この学校はとても広いけれど、誰がどこにいるのかなんてわたしにはわかる。
それはわたしの能力であり、自慢であり、唯一の取り柄でもある。

ただ、他人の場所がわかったところで何をするわけでもなく、まあ、ナニモシナイ。


それでもわたしはいつもあなたの隣にいる。

なぜ、わたしは今ここにいるのか。それはわたしにもわからないし、他のだれにもわからない。

言ってしまえば武器と職人だからということだけれど、別に休み時間はどこに行っていいわけだしなあ。

ぼんやりと歩いていると、みんなと一緒にいるあなたを見て、なぜかイライラした。すごくイライラした。

イライラしすぎて、あなたをみんなから引き剥がした。


「好きだ」

「うん」

「気付け、ばか」


はっとした。
なんでわたしはこんなことをペラペラしゃべっているんだろう。

ぽかんとした表情のみんなと、困ったように笑うあなたの顔。

わたしはただただ後悔するしかなかった。ただでさえ…ただでさえ一緒にいると平静を保っていられないのに、これ以上あわあわしたらどうしよう。


ぐるぐると考えていたとき、わたしの頭に衝撃波が走った。

周りを見渡せば一面の本。
そうだ、ここは図書館でいまは大事な大事なテスト前で魂感知につかれて、それで、いまの衝撃波は……


「ばか。寝すぎだ」

「お、おはよ…」

「おう。帰るぞ」


愛しいきみからの愛のげんこつだった。

そういえば最近たいした食事をしていない気がする。申し訳ないけど食事はインスタントにしないと勉強時間が少なくなってしまうから仕方ない。でも健康に気をつかってあげたい。無理だ。
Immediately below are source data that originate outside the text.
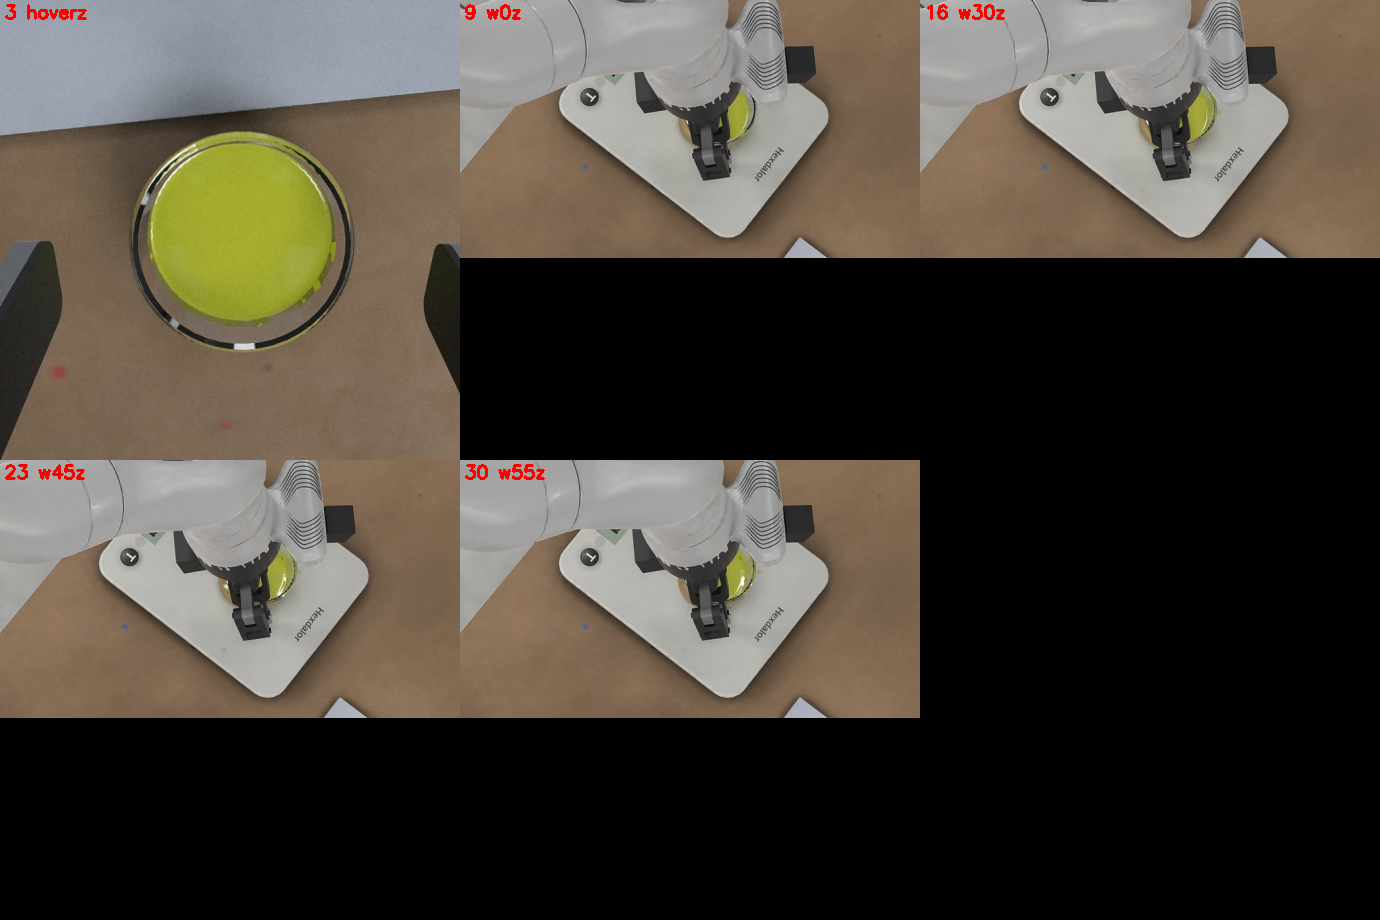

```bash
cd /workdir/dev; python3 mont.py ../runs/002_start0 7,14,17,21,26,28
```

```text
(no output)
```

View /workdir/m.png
わたしはまじめだけが取り柄の他には魅力がない。

不安になってしまったわたしの口からは、いつも通りかわいくない言葉がでた。


「なんで、図書館にいるの、え、帰ってくれてて…よかったのに」

「なんでって言われてもな」

「いいから、言って」

「好きだから」

「……え?」

「気付けよ、ばか」


しっかりとつながれた手をもう離れないようにとわたしはぎゅっと握りかえす。

あなたのくれた言葉はどこかで聞いたことの言葉。

ああ帰ったらインスタントの食事とおいしいお菓子が待っている。
それに、今日想いが通じあったあなたもいる。きっと彼との一時はわたしの心臓を甘くさせて、それはマシュマロみたいにどろどろに溶かしてしまうんだろう。